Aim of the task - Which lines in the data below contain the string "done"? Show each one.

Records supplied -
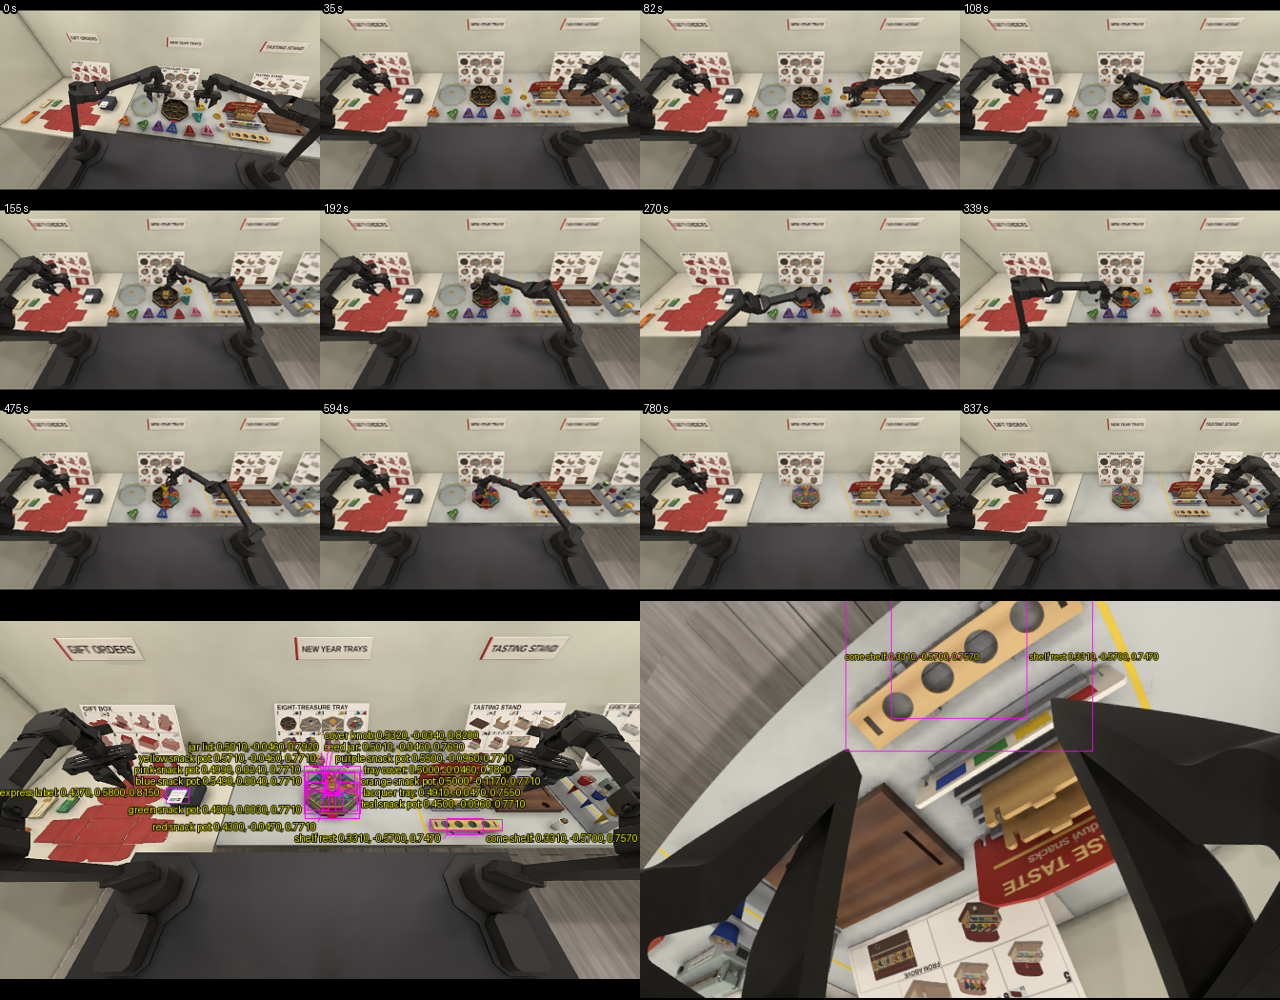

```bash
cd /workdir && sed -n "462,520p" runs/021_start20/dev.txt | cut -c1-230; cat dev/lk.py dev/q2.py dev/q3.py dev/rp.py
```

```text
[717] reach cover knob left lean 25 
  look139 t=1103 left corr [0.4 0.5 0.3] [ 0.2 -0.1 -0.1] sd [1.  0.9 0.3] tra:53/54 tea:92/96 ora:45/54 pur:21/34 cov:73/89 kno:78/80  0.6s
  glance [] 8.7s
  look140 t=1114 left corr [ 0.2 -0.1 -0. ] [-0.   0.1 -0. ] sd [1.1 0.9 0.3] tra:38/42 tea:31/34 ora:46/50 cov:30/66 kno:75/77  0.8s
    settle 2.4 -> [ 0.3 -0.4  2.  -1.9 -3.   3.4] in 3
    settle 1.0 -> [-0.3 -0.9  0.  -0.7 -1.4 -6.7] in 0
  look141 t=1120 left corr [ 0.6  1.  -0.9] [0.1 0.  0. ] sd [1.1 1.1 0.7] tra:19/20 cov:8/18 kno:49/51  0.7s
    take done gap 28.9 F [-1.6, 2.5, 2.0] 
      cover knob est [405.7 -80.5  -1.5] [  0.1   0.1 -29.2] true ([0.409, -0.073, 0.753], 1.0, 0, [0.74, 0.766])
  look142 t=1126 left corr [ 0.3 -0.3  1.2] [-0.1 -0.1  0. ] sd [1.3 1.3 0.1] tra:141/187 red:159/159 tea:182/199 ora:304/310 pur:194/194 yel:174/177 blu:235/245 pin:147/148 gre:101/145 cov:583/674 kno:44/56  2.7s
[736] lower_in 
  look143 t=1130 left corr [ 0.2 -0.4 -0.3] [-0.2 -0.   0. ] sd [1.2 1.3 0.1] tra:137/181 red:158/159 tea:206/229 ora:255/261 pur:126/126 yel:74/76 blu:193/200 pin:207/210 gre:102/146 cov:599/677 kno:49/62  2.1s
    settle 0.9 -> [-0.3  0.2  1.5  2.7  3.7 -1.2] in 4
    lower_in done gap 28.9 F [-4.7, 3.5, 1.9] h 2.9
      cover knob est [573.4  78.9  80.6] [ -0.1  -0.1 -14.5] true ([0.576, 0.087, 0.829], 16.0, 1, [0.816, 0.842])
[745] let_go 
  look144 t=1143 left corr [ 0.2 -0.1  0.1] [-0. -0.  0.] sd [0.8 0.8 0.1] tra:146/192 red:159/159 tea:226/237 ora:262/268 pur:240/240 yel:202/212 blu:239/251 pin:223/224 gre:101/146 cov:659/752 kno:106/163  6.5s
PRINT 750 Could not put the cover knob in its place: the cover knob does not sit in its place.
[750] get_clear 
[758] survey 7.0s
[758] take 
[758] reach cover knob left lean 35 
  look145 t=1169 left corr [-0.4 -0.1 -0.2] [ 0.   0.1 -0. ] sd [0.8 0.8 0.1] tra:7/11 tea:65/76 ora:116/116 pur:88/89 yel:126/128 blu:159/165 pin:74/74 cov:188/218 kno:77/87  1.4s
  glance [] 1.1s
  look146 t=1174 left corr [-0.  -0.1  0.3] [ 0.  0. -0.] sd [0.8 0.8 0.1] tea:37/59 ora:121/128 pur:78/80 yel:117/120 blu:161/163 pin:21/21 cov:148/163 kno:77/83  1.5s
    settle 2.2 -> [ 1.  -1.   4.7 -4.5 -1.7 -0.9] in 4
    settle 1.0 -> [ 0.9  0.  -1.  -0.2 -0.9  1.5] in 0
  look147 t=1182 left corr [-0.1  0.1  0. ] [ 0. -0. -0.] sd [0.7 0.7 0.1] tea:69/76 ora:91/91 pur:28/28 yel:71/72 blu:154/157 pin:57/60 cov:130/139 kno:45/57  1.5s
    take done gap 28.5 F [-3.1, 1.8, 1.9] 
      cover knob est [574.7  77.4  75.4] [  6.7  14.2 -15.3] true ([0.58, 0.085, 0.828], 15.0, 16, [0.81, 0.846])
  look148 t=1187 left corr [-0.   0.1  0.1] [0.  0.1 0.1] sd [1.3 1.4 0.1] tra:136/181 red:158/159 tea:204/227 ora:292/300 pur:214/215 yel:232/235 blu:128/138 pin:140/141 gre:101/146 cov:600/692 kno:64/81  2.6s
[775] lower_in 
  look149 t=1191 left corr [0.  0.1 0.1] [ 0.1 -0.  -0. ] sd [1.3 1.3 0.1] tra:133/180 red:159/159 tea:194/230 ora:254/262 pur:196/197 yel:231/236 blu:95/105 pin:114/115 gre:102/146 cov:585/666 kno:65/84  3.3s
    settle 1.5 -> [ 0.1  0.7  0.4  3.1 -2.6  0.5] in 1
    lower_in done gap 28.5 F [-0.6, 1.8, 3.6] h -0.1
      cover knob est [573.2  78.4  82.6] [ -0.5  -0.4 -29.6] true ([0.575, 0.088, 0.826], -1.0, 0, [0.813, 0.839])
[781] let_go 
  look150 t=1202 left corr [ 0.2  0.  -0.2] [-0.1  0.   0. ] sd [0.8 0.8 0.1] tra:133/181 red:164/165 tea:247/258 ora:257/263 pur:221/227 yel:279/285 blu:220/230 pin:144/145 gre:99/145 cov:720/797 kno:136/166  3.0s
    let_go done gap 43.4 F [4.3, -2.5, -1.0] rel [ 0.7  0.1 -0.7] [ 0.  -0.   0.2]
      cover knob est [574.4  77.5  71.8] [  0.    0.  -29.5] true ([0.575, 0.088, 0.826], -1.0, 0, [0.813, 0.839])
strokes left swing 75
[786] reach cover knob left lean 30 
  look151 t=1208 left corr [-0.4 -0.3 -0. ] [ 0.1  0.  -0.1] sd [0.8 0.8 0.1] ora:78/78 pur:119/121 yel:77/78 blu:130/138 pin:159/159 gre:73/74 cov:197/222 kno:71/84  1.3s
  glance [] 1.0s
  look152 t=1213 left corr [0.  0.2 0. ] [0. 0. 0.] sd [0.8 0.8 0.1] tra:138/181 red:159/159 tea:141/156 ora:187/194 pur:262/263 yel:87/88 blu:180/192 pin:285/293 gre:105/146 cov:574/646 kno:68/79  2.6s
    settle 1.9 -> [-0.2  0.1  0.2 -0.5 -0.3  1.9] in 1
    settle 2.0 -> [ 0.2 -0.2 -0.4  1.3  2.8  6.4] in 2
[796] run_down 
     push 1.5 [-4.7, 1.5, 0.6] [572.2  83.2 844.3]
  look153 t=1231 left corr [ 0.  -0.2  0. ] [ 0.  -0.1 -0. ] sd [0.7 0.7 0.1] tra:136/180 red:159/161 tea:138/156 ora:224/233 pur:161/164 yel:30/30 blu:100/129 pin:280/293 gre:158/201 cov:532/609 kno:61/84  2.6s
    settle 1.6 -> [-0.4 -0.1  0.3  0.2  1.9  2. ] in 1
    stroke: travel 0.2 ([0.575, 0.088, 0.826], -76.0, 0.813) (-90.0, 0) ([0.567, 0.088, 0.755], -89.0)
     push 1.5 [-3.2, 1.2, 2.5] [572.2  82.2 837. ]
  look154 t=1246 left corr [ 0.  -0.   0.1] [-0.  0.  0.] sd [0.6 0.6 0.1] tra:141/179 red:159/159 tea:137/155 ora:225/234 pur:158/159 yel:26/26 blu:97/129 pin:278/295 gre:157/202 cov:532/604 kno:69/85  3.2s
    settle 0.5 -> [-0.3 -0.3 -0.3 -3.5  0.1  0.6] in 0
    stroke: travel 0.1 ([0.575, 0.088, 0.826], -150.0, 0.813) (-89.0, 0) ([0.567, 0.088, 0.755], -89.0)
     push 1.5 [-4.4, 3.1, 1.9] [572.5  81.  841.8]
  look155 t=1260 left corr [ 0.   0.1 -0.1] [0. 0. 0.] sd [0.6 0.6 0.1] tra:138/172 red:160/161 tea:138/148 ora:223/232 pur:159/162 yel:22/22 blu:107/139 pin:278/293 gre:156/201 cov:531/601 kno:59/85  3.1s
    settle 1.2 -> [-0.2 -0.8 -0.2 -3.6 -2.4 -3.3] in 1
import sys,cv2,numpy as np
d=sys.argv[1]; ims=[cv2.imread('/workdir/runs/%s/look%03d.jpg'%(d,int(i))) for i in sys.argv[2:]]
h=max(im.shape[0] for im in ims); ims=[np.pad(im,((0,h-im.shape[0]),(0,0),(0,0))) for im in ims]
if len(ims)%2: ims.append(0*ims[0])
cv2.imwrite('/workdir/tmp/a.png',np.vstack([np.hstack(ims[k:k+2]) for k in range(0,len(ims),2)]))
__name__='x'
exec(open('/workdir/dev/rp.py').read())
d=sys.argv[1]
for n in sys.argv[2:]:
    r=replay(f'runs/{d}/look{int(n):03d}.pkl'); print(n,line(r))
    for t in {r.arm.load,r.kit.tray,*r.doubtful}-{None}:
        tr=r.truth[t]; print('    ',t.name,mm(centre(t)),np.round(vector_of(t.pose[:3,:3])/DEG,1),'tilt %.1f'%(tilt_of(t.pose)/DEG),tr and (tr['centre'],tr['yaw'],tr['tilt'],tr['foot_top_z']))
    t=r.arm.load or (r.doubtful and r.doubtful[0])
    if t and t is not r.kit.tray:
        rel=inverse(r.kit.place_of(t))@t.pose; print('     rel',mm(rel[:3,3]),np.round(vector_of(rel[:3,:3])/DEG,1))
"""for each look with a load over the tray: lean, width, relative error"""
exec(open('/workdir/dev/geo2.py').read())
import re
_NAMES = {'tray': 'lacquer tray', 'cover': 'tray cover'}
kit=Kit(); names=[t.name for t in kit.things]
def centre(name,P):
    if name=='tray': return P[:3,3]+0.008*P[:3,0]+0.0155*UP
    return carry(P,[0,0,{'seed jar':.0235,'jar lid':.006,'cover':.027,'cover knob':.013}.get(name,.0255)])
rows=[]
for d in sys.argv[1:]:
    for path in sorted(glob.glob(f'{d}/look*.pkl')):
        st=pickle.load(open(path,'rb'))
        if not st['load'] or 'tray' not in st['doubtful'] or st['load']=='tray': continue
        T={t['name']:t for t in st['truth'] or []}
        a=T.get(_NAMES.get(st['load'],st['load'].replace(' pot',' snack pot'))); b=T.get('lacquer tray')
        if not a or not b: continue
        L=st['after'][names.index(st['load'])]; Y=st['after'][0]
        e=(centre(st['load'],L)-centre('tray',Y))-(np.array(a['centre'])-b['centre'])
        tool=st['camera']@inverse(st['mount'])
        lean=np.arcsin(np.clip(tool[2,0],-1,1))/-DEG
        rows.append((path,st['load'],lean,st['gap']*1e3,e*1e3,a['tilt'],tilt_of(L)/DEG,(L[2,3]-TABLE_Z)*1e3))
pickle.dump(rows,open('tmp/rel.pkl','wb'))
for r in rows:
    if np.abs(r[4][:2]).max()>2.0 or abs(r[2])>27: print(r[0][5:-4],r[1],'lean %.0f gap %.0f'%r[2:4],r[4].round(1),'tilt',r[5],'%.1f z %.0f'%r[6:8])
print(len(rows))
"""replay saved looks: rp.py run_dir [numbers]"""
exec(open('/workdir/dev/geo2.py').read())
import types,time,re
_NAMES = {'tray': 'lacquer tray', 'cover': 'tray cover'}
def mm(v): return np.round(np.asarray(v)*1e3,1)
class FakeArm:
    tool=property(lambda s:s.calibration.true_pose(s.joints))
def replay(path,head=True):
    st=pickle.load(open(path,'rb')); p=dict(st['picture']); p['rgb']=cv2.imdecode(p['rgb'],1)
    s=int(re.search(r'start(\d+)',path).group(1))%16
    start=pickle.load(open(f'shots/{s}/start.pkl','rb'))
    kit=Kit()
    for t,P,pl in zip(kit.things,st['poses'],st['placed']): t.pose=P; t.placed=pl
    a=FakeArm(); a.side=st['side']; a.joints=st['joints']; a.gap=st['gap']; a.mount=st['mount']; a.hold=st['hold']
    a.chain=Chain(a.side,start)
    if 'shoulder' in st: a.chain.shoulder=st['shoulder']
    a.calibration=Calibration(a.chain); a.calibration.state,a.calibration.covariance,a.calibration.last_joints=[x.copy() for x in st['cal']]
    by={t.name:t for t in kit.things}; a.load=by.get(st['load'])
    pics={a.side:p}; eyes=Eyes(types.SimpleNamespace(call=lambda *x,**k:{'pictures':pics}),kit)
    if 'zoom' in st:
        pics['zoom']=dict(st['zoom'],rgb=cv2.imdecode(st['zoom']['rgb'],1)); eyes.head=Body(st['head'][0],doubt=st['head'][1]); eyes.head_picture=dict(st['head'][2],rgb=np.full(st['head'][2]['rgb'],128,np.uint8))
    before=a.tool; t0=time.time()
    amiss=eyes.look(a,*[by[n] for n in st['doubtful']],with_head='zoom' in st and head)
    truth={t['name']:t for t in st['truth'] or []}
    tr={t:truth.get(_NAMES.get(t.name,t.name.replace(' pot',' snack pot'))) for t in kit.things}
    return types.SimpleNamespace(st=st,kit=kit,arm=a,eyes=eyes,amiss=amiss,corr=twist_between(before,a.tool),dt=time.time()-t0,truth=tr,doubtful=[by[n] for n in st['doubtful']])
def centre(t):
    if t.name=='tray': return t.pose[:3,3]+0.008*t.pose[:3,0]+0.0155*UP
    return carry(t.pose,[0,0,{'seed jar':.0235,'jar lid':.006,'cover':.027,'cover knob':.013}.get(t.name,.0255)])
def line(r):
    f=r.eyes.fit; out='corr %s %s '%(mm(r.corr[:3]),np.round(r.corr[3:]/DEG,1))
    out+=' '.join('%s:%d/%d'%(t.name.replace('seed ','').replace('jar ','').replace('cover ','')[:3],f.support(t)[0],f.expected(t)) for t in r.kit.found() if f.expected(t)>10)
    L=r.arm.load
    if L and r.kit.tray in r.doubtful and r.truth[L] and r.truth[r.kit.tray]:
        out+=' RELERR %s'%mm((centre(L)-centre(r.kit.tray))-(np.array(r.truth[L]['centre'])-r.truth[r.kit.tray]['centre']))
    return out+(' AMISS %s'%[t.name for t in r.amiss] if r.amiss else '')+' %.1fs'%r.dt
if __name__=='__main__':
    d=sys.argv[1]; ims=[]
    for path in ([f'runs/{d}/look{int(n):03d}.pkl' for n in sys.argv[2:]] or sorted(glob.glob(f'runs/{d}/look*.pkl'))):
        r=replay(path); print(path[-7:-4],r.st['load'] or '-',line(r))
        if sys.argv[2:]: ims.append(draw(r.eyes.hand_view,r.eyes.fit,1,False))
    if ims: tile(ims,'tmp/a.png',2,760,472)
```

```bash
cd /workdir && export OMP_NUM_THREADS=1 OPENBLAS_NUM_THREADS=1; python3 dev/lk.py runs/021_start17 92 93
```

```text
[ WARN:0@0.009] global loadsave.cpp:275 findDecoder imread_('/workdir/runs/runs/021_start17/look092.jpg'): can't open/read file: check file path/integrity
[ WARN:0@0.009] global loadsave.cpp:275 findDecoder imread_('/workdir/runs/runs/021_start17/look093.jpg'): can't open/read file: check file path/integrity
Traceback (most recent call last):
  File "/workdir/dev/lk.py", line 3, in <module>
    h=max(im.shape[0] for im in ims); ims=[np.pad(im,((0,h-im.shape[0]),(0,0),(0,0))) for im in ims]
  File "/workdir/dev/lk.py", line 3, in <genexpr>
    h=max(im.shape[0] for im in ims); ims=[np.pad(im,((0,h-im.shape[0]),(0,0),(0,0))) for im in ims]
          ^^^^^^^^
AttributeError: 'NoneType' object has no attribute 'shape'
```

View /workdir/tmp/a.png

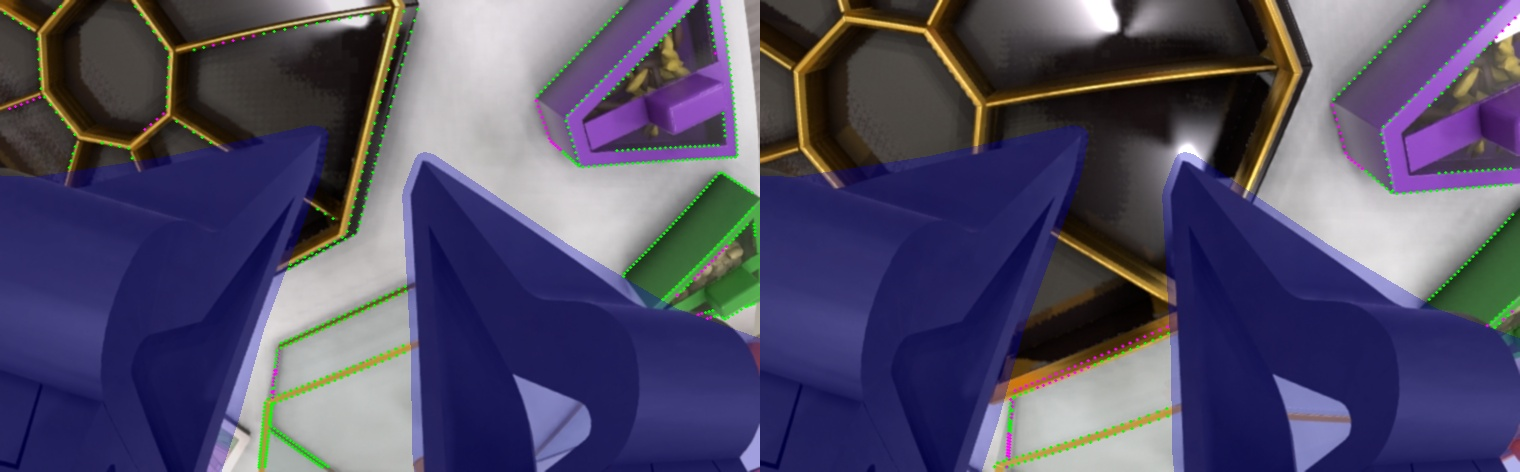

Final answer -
    take done gap 28.9 F [-1.6, 2.5, 2.0] 
    lower_in done gap 28.9 F [-4.7, 3.5, 1.9] h 2.9
    take done gap 28.5 F [-3.1, 1.8, 1.9] 
    lower_in done gap 28.5 F [-0.6, 1.8, 3.6] h -0.1
    let_go done gap 43.4 F [4.3, -2.5, -1.0] rel [ 0.7  0.1 -0.7] [ 0.  -0.   0.2]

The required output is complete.